“teeth intact too” 3 x 3 inches, acrylic on photopaper.

Part four: “They kid themselves into a belief that they can come back, but they can’t.”

Having escaped from jail and the fate of Evert Impyn and Lawardius G. Borgart (portrait above), Roy Gardner eluded the police for a while. Gardner continued his crime spree, moved to Mexico and eventually wound up in Phoenix, Arizona. An attempt to rob a mail clerk there was thwarted by the clerk himself. “I’d just as soon be caught in a one-horse town,” were Gardner’s sentiments about Phoenix.
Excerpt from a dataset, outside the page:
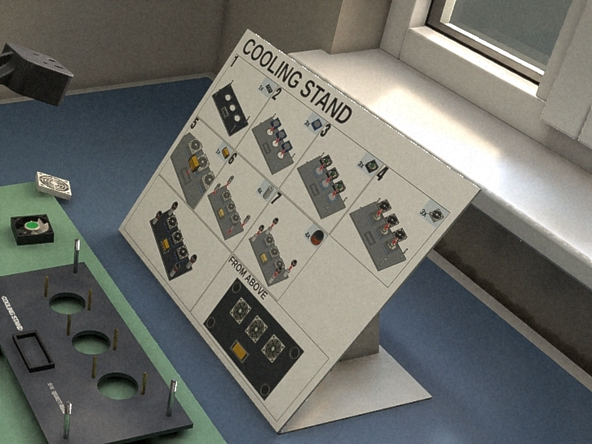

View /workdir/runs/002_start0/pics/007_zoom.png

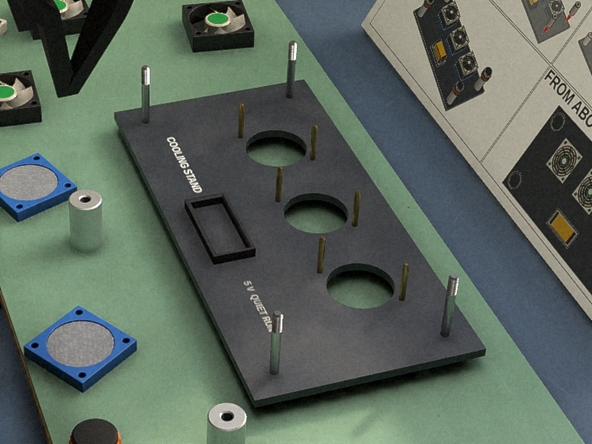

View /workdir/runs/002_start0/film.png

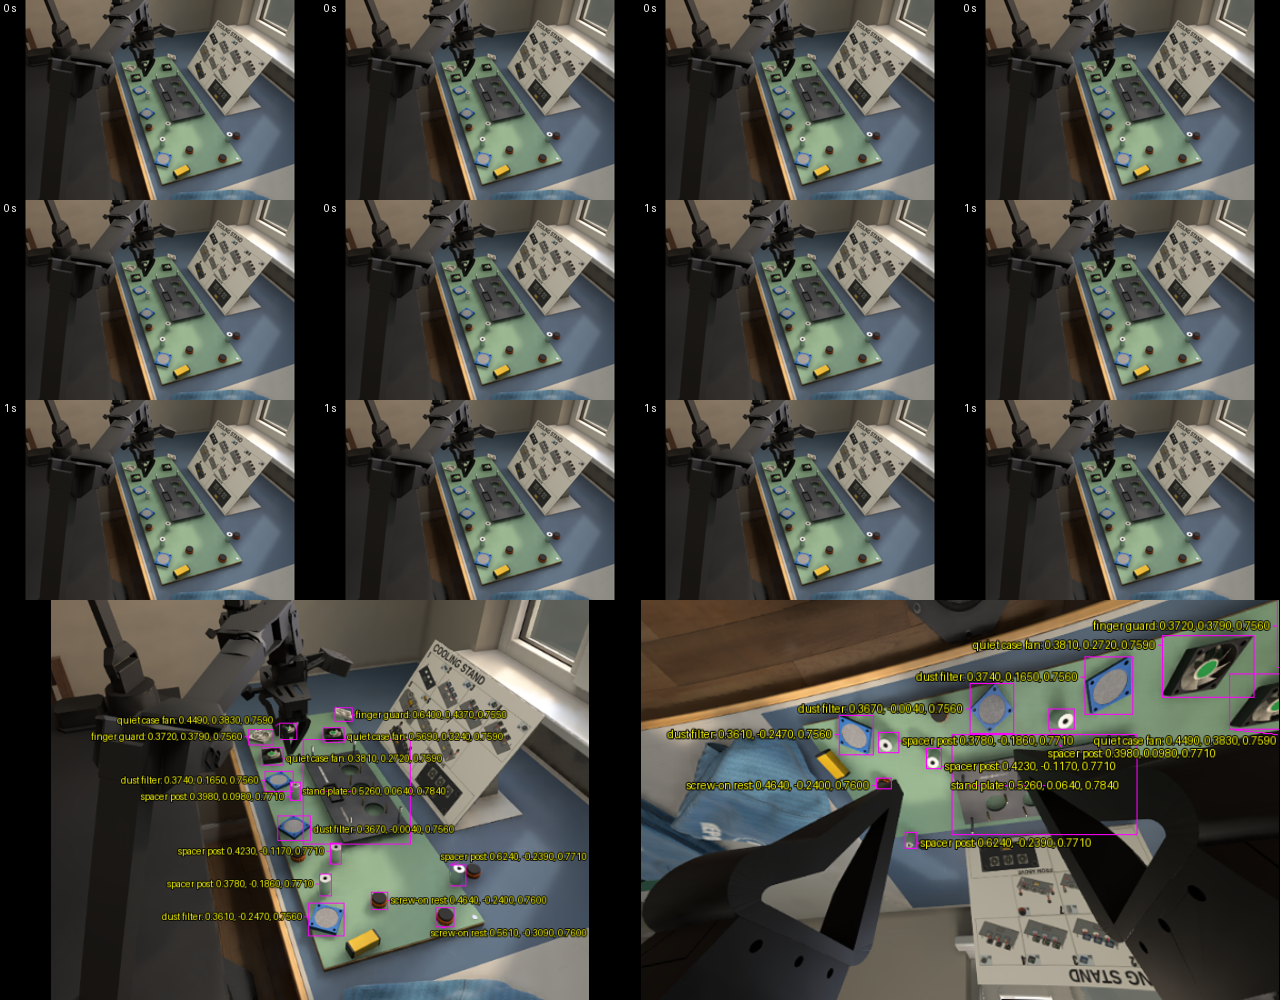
While in prison he was the subject of much debate on the tendencies of criminals and their mental states. Gardner was studied by alienists and doctors alike. He was shipped to Atlanta and then Alcatraz, then back to Leavenworth where he was released in 1938. “He tried to build his life in the world outside bars and wrote ‘All men who serve more than five years in prison are doomed, but they don’t realize it. They kid themselves into a belief that they can come back, but they can’t.’ “

Those were Gardner’s last notes before he concocted a mixture of poison gas and killed himself in the bathroom of a San Francisco hotel.

Quotes taken from the Monitor Index and Democrat, January 11, 1940.